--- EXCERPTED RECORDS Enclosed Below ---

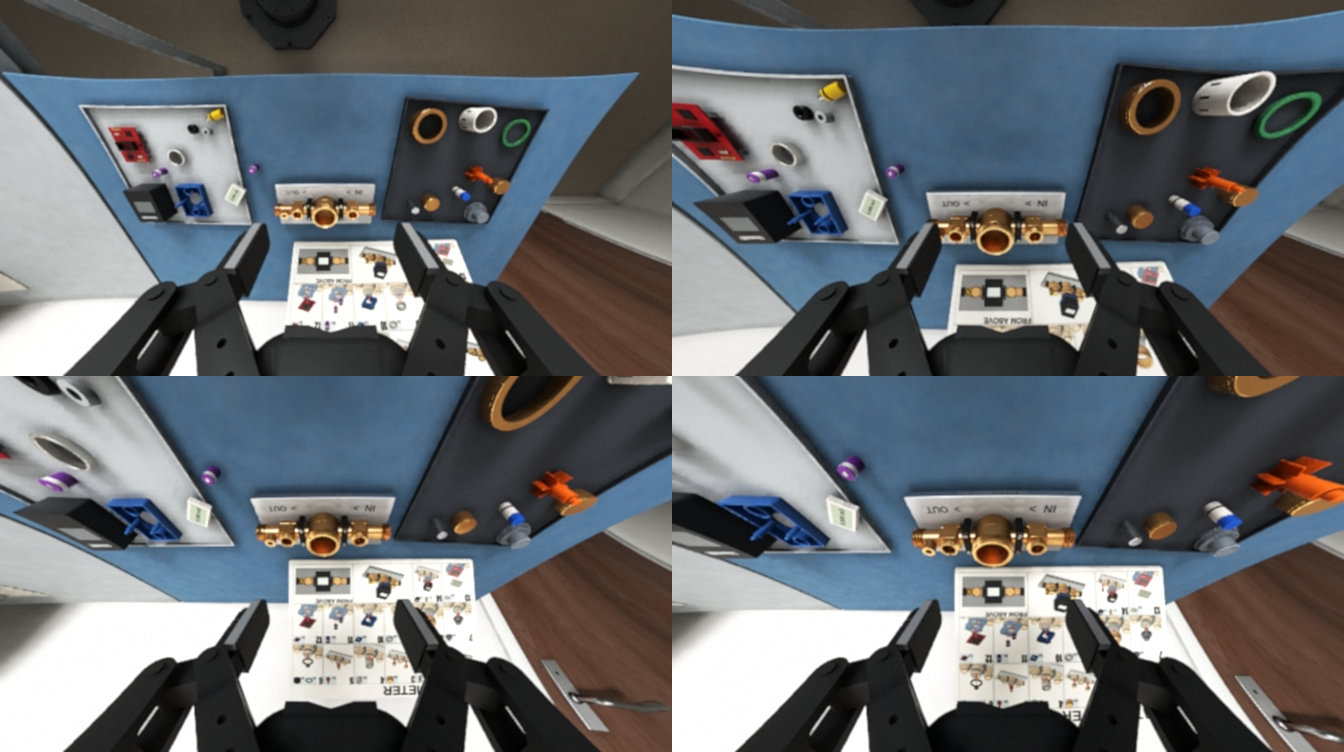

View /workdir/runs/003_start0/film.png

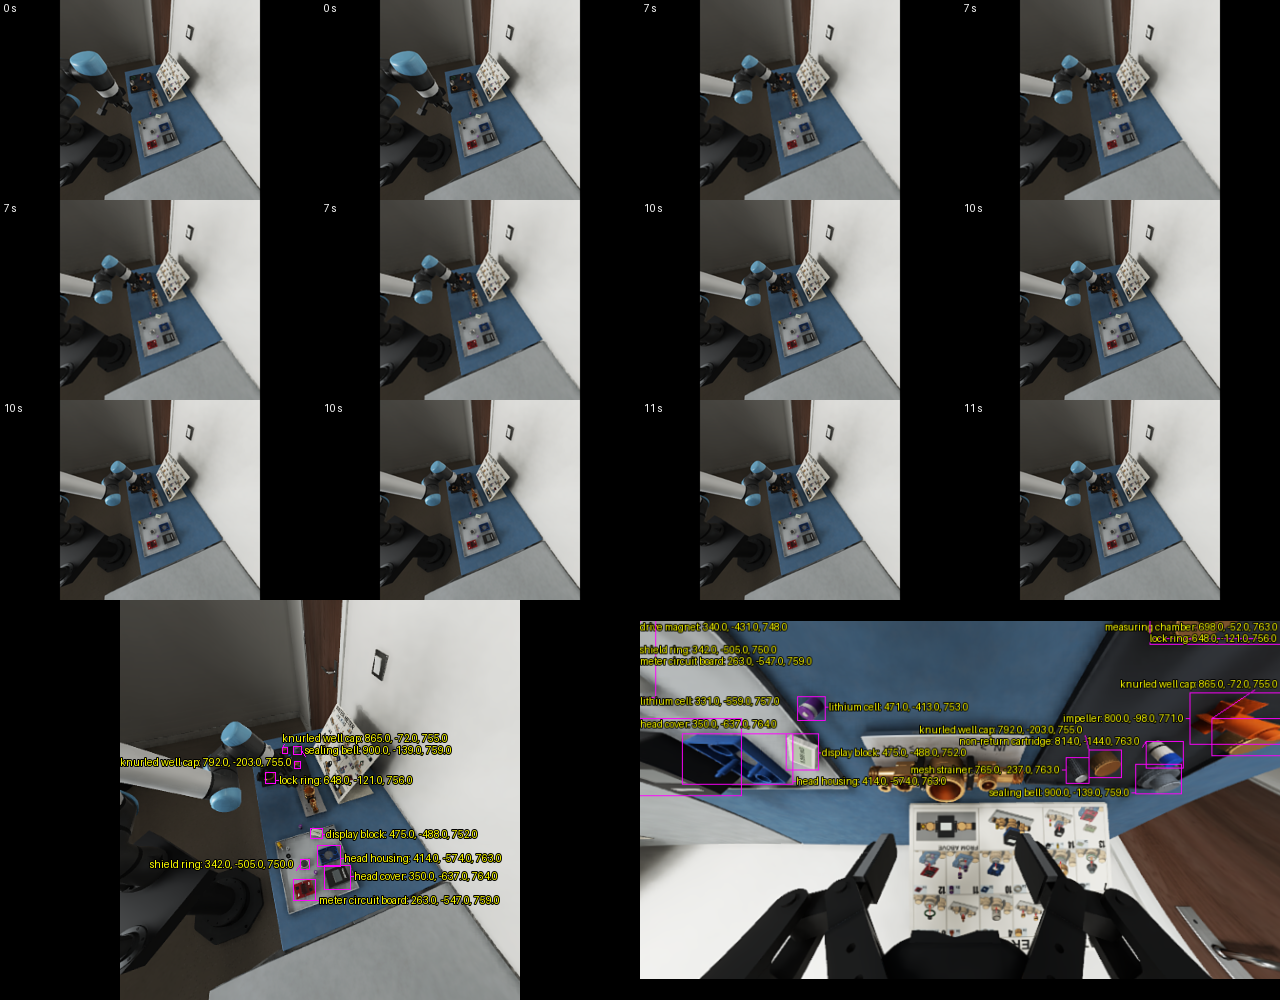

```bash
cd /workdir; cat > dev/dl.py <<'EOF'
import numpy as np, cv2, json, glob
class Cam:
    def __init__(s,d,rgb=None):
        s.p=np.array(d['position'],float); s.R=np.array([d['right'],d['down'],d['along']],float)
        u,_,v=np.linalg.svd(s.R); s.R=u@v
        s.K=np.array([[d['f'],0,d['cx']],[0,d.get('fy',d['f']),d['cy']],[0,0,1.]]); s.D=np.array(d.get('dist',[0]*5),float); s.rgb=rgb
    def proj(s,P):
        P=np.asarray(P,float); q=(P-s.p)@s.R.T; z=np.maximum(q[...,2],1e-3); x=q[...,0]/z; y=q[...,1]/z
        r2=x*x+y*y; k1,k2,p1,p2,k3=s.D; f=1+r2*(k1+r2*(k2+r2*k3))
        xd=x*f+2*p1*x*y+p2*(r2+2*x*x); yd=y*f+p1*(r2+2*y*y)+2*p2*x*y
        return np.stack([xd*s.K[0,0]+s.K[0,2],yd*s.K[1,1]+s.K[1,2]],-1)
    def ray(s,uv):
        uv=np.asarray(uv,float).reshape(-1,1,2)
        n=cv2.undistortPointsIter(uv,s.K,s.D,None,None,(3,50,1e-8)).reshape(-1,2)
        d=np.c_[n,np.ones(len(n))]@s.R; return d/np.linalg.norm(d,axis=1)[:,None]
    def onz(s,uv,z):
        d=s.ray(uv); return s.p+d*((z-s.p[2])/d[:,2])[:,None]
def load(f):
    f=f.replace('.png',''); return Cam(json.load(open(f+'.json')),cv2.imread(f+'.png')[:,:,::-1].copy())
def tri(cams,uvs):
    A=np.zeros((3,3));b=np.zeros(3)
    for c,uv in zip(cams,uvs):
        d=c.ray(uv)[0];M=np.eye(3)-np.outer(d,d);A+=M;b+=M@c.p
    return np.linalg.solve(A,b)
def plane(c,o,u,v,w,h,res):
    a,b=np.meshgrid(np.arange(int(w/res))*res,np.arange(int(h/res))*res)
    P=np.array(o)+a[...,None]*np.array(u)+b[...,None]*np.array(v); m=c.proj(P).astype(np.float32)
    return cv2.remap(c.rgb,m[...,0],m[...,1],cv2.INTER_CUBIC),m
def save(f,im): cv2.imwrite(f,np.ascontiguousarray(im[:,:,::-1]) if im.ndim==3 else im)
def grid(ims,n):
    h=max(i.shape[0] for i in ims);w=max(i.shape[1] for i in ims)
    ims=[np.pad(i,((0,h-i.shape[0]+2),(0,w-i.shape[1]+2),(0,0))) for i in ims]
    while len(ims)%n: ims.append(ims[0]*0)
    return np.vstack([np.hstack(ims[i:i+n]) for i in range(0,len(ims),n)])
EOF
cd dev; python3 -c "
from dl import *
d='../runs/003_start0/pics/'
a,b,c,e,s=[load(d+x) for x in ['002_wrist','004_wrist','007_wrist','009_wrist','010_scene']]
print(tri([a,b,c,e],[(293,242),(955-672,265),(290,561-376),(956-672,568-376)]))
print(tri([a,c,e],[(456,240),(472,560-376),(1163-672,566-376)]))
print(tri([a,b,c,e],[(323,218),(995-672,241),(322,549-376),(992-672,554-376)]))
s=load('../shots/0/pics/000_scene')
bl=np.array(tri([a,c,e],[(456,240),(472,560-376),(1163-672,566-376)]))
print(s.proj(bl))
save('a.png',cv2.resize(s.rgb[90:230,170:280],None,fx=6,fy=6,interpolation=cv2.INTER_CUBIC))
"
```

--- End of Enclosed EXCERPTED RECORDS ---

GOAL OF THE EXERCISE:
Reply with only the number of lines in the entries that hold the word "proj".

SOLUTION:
3